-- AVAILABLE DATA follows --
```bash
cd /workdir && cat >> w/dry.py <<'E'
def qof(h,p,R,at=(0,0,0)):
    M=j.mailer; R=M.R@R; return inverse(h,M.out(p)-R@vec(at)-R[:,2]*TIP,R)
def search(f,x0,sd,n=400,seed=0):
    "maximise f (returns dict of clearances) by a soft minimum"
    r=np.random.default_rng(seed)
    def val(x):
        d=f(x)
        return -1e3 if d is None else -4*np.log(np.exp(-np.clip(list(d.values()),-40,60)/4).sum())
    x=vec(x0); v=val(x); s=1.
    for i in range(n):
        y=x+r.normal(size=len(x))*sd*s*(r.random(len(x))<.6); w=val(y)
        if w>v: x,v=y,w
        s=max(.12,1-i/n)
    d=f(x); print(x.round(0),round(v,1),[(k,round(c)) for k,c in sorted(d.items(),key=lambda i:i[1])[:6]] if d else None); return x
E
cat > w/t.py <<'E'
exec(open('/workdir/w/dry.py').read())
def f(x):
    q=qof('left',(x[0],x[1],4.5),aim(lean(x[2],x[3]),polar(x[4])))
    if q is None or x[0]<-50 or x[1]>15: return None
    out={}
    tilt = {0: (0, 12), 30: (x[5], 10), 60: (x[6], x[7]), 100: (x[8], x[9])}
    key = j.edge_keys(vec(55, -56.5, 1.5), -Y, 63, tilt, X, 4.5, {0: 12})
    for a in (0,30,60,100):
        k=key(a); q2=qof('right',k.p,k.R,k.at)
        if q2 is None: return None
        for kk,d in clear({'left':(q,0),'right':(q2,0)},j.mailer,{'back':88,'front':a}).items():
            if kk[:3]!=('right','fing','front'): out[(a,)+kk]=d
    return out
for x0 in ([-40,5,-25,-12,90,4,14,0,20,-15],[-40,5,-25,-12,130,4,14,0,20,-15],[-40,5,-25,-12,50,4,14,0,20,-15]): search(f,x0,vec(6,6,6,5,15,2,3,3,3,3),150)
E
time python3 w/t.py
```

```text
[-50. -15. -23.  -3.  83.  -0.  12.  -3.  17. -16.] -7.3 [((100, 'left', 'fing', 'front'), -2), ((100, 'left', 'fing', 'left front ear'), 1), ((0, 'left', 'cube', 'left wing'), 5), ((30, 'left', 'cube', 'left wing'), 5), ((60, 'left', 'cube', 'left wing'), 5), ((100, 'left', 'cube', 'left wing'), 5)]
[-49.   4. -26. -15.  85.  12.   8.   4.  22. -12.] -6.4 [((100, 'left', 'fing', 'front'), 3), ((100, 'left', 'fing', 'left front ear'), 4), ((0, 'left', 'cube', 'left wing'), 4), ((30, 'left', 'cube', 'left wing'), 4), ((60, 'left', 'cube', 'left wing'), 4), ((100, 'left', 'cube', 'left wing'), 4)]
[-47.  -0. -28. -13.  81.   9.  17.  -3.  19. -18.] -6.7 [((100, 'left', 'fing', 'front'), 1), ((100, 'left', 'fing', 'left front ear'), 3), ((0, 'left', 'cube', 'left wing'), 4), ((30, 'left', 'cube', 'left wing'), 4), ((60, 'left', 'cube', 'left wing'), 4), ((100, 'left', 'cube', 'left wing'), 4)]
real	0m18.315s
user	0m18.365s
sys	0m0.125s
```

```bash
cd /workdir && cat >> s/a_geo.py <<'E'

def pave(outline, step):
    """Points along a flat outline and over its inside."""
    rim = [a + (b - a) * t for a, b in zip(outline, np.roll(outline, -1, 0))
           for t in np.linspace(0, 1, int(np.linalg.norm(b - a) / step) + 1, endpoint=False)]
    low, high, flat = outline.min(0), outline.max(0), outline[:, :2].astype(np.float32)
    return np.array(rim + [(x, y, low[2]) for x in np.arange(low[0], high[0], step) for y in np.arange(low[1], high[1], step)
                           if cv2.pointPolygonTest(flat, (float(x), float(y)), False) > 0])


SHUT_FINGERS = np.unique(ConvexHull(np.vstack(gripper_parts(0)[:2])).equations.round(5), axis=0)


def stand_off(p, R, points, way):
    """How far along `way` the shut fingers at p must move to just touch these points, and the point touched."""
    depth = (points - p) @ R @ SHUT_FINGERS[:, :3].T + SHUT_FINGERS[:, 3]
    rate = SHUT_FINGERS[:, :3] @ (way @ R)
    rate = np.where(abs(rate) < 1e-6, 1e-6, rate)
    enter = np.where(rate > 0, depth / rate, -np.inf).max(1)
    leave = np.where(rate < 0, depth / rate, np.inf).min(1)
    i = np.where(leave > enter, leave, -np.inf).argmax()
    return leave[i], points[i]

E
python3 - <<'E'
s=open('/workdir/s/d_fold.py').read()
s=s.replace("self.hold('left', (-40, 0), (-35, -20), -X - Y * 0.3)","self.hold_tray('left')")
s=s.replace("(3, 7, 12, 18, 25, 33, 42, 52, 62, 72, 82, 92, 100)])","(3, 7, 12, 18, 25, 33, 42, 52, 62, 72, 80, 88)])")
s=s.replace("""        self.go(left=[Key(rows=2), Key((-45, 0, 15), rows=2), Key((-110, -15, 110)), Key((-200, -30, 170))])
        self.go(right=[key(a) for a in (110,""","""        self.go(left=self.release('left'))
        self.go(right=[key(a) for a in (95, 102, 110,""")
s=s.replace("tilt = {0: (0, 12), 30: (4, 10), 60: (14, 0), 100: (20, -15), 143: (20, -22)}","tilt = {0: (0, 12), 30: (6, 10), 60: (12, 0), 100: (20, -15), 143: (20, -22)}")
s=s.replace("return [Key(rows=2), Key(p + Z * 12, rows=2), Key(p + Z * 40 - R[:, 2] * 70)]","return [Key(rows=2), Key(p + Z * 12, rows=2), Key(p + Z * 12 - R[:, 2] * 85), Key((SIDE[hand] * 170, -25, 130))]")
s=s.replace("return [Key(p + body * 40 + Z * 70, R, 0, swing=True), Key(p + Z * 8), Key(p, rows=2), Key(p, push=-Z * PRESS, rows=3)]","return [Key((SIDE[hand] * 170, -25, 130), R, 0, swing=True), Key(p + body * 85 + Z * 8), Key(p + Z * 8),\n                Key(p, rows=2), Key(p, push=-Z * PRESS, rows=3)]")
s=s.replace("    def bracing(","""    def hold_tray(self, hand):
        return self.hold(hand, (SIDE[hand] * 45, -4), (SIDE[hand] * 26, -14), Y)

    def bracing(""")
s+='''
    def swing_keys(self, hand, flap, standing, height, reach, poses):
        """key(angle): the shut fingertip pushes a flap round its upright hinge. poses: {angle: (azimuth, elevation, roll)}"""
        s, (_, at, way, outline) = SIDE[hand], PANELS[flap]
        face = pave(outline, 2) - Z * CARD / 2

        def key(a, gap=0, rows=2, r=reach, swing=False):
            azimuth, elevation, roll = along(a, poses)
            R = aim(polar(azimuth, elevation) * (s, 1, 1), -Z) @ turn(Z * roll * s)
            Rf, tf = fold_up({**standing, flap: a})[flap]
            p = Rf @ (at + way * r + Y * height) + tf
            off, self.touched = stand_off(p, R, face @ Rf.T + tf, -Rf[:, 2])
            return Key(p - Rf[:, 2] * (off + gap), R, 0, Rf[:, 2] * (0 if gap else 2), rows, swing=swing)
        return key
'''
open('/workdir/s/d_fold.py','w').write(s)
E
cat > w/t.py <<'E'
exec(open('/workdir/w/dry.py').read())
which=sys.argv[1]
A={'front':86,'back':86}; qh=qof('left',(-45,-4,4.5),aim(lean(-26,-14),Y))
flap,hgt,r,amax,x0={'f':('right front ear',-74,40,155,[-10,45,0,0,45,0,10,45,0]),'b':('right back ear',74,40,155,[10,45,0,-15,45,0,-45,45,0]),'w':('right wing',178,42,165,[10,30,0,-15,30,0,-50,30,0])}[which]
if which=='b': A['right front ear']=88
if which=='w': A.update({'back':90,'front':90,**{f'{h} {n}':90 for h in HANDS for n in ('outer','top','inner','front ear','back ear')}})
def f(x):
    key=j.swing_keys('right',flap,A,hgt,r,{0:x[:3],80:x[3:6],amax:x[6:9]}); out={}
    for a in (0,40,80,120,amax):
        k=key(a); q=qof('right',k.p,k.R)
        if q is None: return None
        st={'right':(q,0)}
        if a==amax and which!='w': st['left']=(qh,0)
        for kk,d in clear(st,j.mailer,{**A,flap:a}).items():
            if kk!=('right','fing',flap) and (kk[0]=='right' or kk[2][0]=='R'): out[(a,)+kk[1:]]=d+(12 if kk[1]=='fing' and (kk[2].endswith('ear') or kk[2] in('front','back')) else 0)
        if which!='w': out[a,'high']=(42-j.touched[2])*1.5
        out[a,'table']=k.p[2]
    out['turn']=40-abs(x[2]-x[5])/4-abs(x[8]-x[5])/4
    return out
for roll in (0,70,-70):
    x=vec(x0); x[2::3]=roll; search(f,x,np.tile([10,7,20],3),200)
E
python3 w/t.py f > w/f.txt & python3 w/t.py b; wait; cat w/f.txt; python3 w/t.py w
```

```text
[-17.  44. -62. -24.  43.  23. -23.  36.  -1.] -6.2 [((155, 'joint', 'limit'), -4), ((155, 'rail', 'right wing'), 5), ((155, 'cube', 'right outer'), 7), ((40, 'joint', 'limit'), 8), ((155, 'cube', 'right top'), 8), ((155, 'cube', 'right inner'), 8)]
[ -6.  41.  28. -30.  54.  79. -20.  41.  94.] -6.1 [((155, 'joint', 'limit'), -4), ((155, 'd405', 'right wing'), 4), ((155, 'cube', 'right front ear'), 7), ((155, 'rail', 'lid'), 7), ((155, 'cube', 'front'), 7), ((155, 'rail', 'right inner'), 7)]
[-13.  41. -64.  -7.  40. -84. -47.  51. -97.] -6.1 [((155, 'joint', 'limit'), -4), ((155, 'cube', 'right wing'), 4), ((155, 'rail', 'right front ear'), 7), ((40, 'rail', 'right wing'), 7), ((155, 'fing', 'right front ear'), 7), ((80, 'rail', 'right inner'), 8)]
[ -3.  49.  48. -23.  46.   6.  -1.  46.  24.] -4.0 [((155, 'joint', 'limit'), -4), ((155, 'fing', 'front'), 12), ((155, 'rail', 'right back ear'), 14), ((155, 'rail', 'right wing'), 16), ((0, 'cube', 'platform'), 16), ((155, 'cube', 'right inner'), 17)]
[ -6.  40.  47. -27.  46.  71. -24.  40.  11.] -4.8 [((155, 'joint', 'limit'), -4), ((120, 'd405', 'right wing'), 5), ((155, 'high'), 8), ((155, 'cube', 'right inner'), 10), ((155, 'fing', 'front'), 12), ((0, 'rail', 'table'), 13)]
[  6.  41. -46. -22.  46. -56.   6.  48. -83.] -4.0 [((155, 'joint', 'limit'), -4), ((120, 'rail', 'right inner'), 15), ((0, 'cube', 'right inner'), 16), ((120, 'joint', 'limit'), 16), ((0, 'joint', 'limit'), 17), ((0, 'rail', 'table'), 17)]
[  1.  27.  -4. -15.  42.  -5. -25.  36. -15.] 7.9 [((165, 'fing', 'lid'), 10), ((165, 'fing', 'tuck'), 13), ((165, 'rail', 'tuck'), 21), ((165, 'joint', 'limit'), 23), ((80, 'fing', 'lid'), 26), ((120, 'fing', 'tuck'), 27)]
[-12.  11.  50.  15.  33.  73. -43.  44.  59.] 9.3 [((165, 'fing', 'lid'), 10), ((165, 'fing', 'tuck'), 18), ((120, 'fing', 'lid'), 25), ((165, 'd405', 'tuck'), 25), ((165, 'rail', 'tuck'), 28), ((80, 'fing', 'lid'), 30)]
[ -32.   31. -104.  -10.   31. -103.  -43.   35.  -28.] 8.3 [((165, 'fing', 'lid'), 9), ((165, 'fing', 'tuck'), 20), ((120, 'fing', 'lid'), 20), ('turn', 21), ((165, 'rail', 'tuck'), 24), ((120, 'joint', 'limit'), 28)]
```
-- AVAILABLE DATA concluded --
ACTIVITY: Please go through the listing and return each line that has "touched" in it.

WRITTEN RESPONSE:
    """How far along `way` the shut fingers at p must move to just touch these points, and the point touched."""
            off, self.touched = stand_off(p, R, face @ Rf.T + tf, -Rf[:, 2])
        if which!='w': out[a,'high']=(42-j.touched[2])*1.5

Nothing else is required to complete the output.